Pics attached are annotated matrix views showing side by side -f and e columns for c85, c145, c287, and c459. All records are included for c85 and c145, while only matching factor records are shown for the others.
In (e,1), we know that f = (x+n)(x+n), or sqrt(f) = x+n. And because n=1, x can always be expressed in terms of f as x = sqrt(f) - 1.
These small number test cases seem to indicate that there is a relationship between records where a record lower in the column can be found at d = sqrt(f).
For the c145 example where the starting x+n = 72, a corresponding record in (e,1) with the same x+n is found at {1:1:2592:71:2521:2665}. At this record, f = 5184 and sqrt(f) = 72.

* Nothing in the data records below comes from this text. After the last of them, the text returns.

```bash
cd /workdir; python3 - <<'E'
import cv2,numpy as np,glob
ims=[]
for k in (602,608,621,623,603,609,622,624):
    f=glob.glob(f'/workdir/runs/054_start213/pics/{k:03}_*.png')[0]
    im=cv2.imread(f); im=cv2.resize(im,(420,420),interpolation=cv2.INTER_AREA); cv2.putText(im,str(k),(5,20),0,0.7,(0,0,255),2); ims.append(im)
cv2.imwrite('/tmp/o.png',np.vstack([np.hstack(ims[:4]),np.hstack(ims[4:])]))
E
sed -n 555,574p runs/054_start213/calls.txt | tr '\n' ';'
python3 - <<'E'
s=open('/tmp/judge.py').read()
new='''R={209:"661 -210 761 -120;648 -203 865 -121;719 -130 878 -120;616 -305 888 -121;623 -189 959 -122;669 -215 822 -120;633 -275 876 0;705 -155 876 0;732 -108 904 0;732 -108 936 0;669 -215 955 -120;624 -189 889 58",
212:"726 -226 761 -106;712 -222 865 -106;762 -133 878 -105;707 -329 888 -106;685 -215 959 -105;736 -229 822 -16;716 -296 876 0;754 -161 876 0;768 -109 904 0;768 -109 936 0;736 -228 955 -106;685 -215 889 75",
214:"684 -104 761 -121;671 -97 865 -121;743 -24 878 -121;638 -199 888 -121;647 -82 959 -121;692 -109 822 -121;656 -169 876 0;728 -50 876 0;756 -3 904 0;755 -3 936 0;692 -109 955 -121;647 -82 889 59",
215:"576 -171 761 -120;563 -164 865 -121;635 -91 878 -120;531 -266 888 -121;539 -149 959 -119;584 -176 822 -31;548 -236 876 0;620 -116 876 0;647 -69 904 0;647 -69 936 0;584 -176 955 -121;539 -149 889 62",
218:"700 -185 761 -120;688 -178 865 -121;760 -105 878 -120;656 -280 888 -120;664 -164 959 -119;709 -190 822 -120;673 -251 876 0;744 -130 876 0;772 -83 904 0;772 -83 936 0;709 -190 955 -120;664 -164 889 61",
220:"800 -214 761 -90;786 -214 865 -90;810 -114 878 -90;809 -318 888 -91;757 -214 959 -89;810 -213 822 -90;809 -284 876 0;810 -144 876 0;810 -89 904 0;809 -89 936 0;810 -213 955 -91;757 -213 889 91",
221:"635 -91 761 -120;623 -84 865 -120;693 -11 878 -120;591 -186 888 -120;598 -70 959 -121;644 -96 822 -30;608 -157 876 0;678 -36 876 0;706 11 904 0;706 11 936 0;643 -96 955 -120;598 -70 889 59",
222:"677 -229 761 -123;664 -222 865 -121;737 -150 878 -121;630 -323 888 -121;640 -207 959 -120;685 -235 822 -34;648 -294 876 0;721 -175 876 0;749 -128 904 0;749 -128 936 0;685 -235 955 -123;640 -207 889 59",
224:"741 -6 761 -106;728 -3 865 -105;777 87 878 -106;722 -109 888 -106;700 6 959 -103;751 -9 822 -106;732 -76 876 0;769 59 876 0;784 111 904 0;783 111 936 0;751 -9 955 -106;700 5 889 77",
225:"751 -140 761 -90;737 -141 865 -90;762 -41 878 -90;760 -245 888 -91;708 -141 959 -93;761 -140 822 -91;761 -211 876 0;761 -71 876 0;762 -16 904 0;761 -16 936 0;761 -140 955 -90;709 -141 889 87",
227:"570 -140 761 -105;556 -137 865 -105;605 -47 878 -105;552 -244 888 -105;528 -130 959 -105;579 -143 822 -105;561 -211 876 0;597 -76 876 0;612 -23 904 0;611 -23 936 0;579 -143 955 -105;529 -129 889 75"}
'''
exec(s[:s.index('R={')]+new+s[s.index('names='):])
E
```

Lower down in (e,1), we find the record {1:1:72:11:61:85} where d = 72, the same value as the previous record's sqrt(f). The resulting (x+n)(x+n) from this record is then used to solve the problem.
For c85, however, this jumping by d = sqrt(f) requires an extra iteration.
Starting at {-15:1:874:41:833:917}, f=1764, we calculate the lower d value as sqrt(1764) = 42 and jump down to {-15:1:42:9:33:53}, f=100. If a solution isn't found, we repeat the calculation for the next lower d as sqrt(100) = 10, and jump down to {-15:1:10:5:5:17}, f=36.
For c287 - similar to c145 - a solution can be found in a single calculation using d = sqrt(f) where f is the (x+n)(x+n) from the starting 1,c record.
And for c459, this method finds 3 out of the 4 factor records. d value jumps from 26229 -229 -> 21.